Republic of Cuba

Capital: Havana

Area: 110,860 sq. km /42,803 sq. miles

Population: 10,960,000

Population density per sq. km/sq. mile: 99/256

Ethnic composition

The majority of the population is of mixed Spanish-African or Spanish-Indian descent. About a third are Europeans, one tenth are Africans.

Religion

All religions are allowed, but there is not one officially recognized. About 40% of the population are Catholics.

History

After being under Spanish rule since the XVI century. in 1898, Cuba went to the United States at the end of the Spanish-American War. This caused anti-colonial uprisings from 1868 to 1878 and from 1895 to 1898. Cuba became independent in 1902, but the United States retained its naval bases and the right to interfere in internal affairs until 1934. In 1933, Army Sergeant Fulgencio Batista (1901-1973) seized power and held Sedo 1944, when he left resign. However , in 1952 he seized power again in a bloodless coup, and began a period of rule that many of his compatriots call tyrannical.

The following year, a young lawyer and the son of a sugar planter, Dr. Fidel Castro Rus (born in 1927), tried to overthrow this regime, but the attempt failed. Castro went underground to prepare another attempt, returned in 1956, but was defeated again. He found refuge in the mountains with a native of Argentina, Dr. Ernesto (Che) Guevara (1928-1967) and ten accomplices and created a guerrilla unit to fight the corrupt regime of Batista.

In 1959, Castro’s squad finally succeeded, and Batista was removed, to the great joy of the population, and expelled from the country to the Dominican Republic. The 1940 Constitution was immediately repealed and replaced with the Basic Law, with all power transferred to the Council of Ministers, headed by Castro as Prime Minister and his brother Raul as his deputy. Che Guevara, who helped overthrow Batista, became the third figure in the state for Castro.

The following year, all US commercial structures in Cuba were nationalized without any compensation, which provoked the US to break off diplomatic relations. In 1961, they went even further, organizing a large-scale but unsuccessful invasion in April. In December of the same year, Castro announced that Cuba was now a communist state and would follow the Marxist-Leninist program of economic development, entailing radical land reform, nationalization of industry and investment in education and health care.

In 1961, Cuba was ousted from the Organization of American States (OAS), which was originally established as a regional agency of the United Nations, but came under the increasing influence of the United States. In 1961 – 1963, the administration of John F. Kennedy (1917-1963) in Washington initiated a complete political and economic blockade. In response

Castro went for closer relations with the Soviet Union, which in the same year provided missiles with atomic warheads for installation on Cuban territory. The crisis was overcome when, at the insistence of the American president, the missiles were dismantled. In 1965, under the pretext of fighting in other parts of the world, Che Guevara left Cuba.

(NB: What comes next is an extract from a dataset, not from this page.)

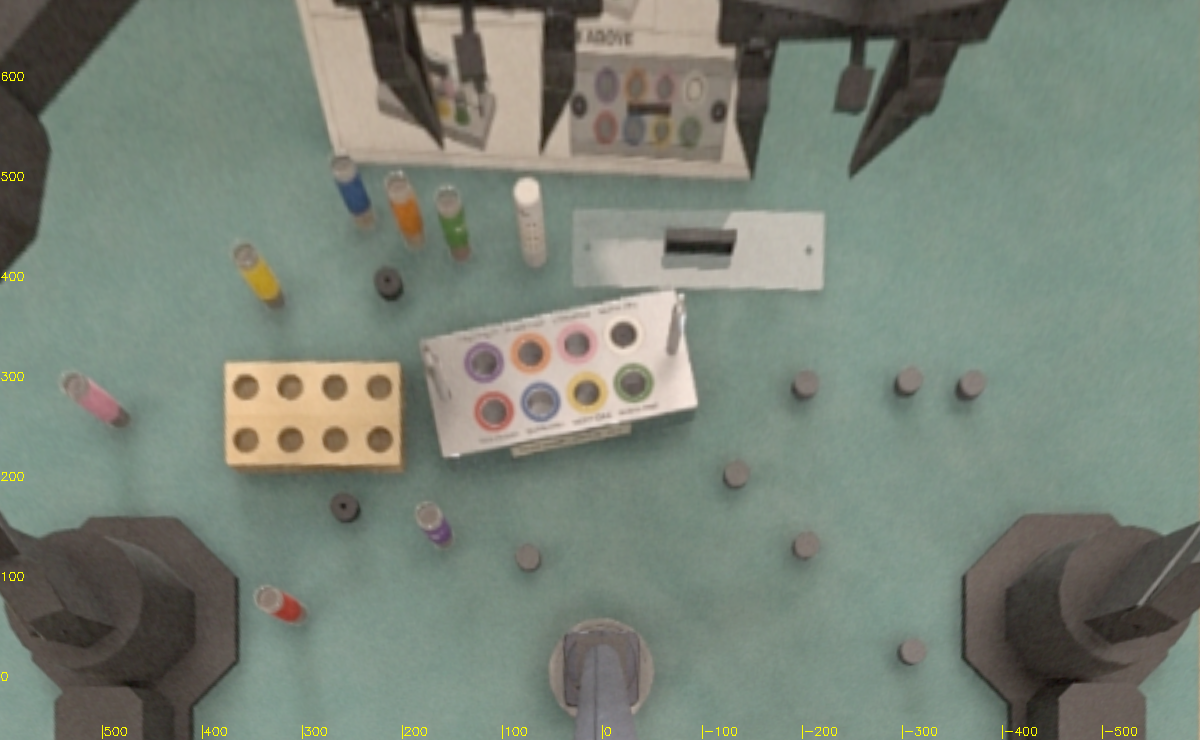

From 1965 to 1972, with the help of the Soviet Union, Cuba created a strong economy and achieved social progress. However, many Cubans, deprived of their political rights, went abroad, especially to the USA, to Florida. In 1972, Cuba became a full member of the Council for Mutual Economic Assistance (COMECON), a Moscow-based organization linking communist states. Cuba became an exporter of sugar and received food, various equipment and oil in return, and by the 1980s 85% of its trade relations were with COMECON members. In 1976 The referendum approved a new socialist constitution, and Fidel Castro and his brother were elected president and vice president. The next five years showed that Cuba was playing an increasingly serious political role in world affairs, especially in Africa, which greatly worried the United States.

In 1981, after being re-elected for the next term, Castro offered to discuss foreign economic problems with the US administration, but the proposal was not accepted. His support of Argentina against Britain during the Falklands conflict of 1982 cooled relations with the United States, but improved them with Latin American countries. The US invasion of Grenada in 1983 again worsened diplomatic relations. Since the mid-1980s, when the Soviet Union, led by the reformist leader Mikhail Gorbachev, reacted negatively to the Brezhnev doctrine of maintaining revolutions in the “third world” countries, Cuba has taken a more peaceful position in its international relations, including relations with the United States. In 1988, it signed a peace treaty with South Africa, involving the withdrawal of Cuban troops from Angola. As a further indication of Cuba’s return to international politics, in September 1988 it established formal relations with the European Community.